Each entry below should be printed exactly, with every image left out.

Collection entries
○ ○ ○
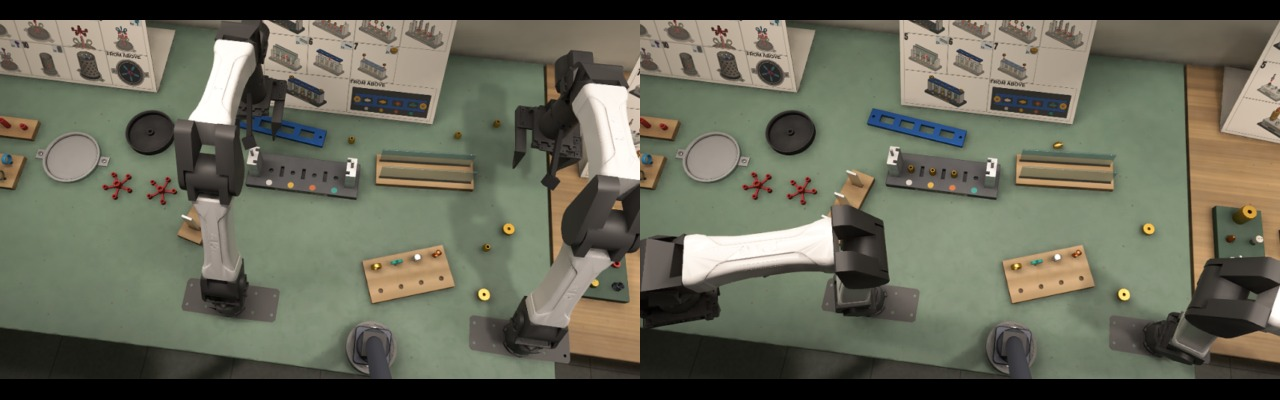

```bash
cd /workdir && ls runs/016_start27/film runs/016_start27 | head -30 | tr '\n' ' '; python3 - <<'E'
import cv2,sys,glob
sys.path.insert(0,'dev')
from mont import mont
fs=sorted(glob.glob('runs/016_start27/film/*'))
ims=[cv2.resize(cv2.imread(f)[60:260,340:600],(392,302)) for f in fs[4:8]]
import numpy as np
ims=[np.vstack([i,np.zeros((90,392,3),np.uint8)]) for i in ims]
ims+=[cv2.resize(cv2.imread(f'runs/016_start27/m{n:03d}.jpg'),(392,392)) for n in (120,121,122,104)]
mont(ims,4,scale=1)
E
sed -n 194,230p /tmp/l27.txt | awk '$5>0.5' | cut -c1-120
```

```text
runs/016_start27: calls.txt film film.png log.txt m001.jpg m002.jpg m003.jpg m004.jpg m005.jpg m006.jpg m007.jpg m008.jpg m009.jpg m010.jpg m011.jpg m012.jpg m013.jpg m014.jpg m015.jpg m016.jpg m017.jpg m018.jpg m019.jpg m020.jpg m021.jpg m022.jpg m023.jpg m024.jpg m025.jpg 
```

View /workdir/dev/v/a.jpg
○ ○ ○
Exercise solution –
```bash
cd /workdir && ls runs/016_start27/film runs/016_start27 | head -30 | tr '\n' ' '; python3 - <<'E'
import cv2,sys,glob
sys.path.insert(0,'dev')
from mont import mont
fs=sorted(glob.glob('runs/016_start27/film/*'))
ims=[cv2.resize(cv2.imread(f)[60:260,340:600],(392,302)) for f in fs[4:8]]
import numpy as np
ims=[np.vstack([i,np.zeros((90,392,3),np.uint8)]) for i in ims]
ims+=[cv2.resize(cv2.imread(f'runs/016_start27/m{n:03d}.jpg'),(392,392)) for n in (120,121,122,104)]
mont(ims,4,scale=1)
E
sed -n 194,230p /tmp/l27.txt | awk '$5>0.5' | cut -c1-120
```

```text
runs/016_start27: calls.txt film film.png log.txt m001.jpg m002.jpg m003.jpg m004.jpg m005.jpg m006.jpg m007.jpg m008.jpg m009.jpg m010.jpg m011.jpg m012.jpg m013.jpg m014.jpg m015.jpg m016.jpg m017.jpg m018.jpg m019.jpg m020.jpg m021.jpg m022.jpg m023.jpg m024.jpg m025.jpg 
```

View /workdir/dev/v/a.jpg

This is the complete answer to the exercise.